Speaker
Description
Light nuclei production is predicted to be sensitive to local baryon density fluctuations and can be used to probe the QCD phase structure and the properties of medium created in heavy-ion collisions. Since 2018, the STAR experiment has collected high statistics data in Au+Au collisions at $\sqrt{s_{\mathrm{NN}}}$ = 3 GeV (BES-II fixed-target mode), 14.6, 19.6 GeV (BES-II collider mode) and isobaric collisions (Ru+Ru and Zr+Zr) at $\sqrt{s_{\mathrm{NN}}}$ = 200 GeV. Those datasets allow us to access the QCD phase structure over a broad range of baryon density ($\mu_{B} : 20 \sim$ 750 MeV).
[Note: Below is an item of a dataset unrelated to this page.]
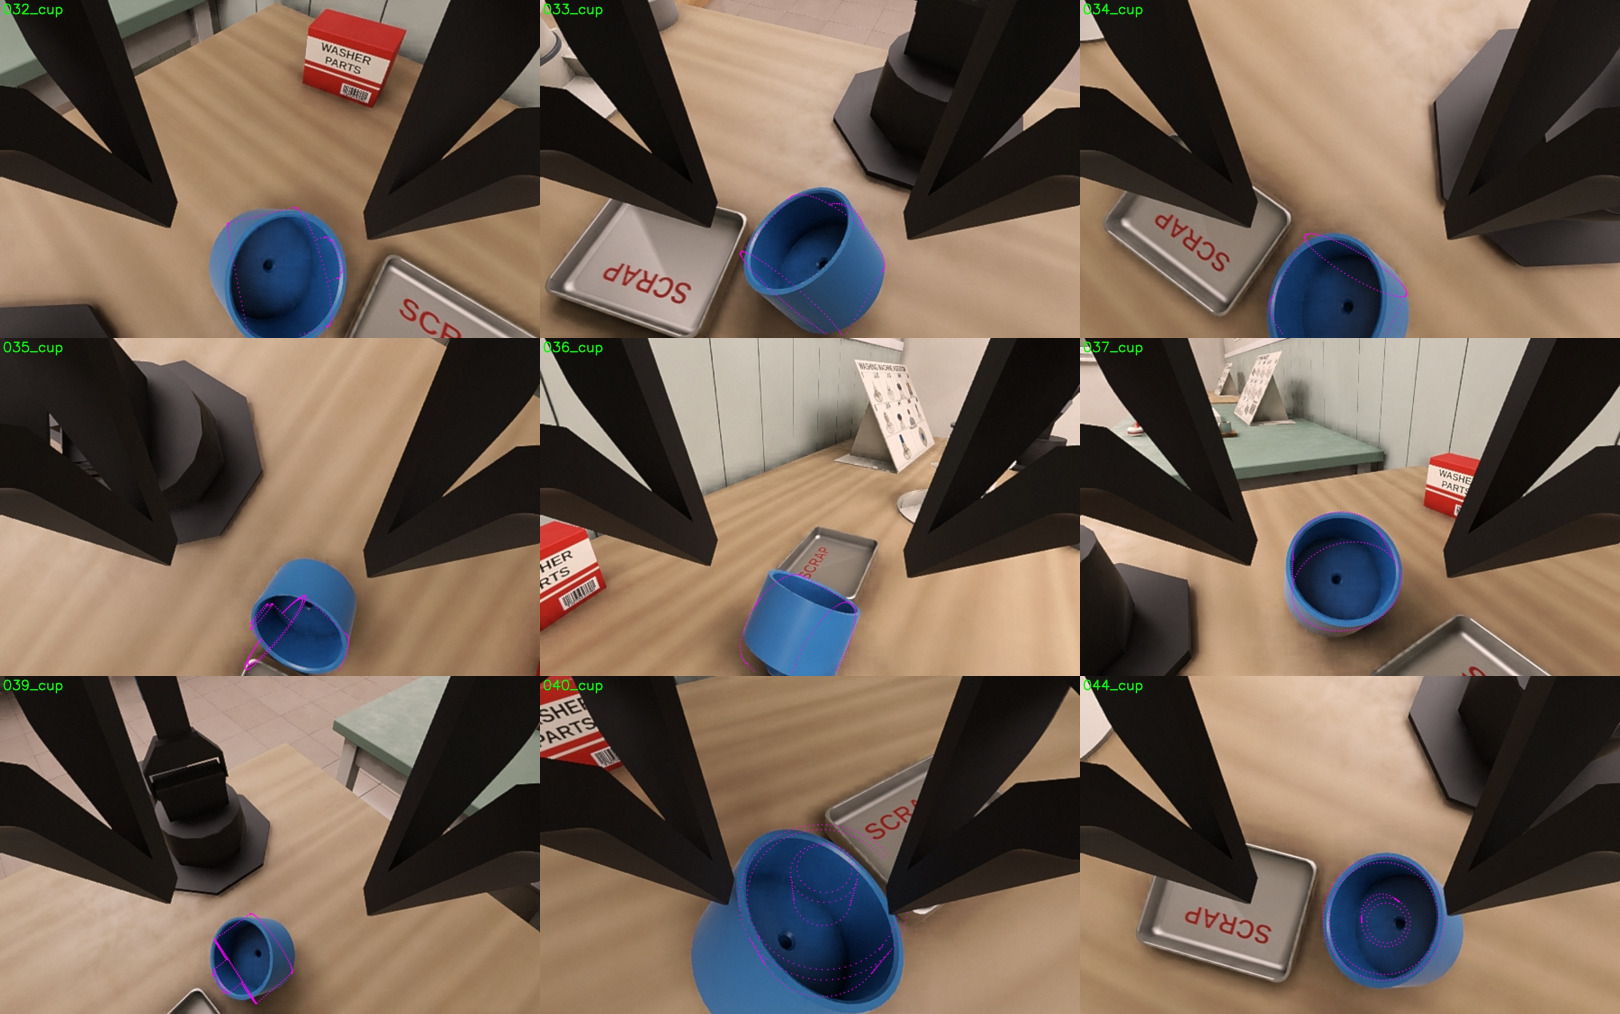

In this talk, we will present the first measurement of centrality, transverse momentum, and rapidity dependences of proton ($p$), deuteron ($d$), triton ($t$), $^{3}\mathrm{He}$, and $^{4}\mathrm{He}$ production in Au+Au collisions at $\sqrt{s_{\mathrm{NN}}}$ = 3 GeV, $p$, $d$, $^{3}\mathrm{He}$ at $\sqrt{s_{\mathrm{NN}}}$ = 14.6, 19.6 GeV, and $p$, $d$, $t$, $^{3}\mathrm{He}$ in Ru+Ru and Zr+Zr collisions at $\sqrt{s_{\mathrm{NN}}}$ = 200 GeV. The kinetic freeze-out parameters ($T_{kin}$ and $\langle \beta_{T} \rangle$) versus collision centrality and particle rapidity will be presented and compared with those of light hadrons ($\pi$, $K$, $p$).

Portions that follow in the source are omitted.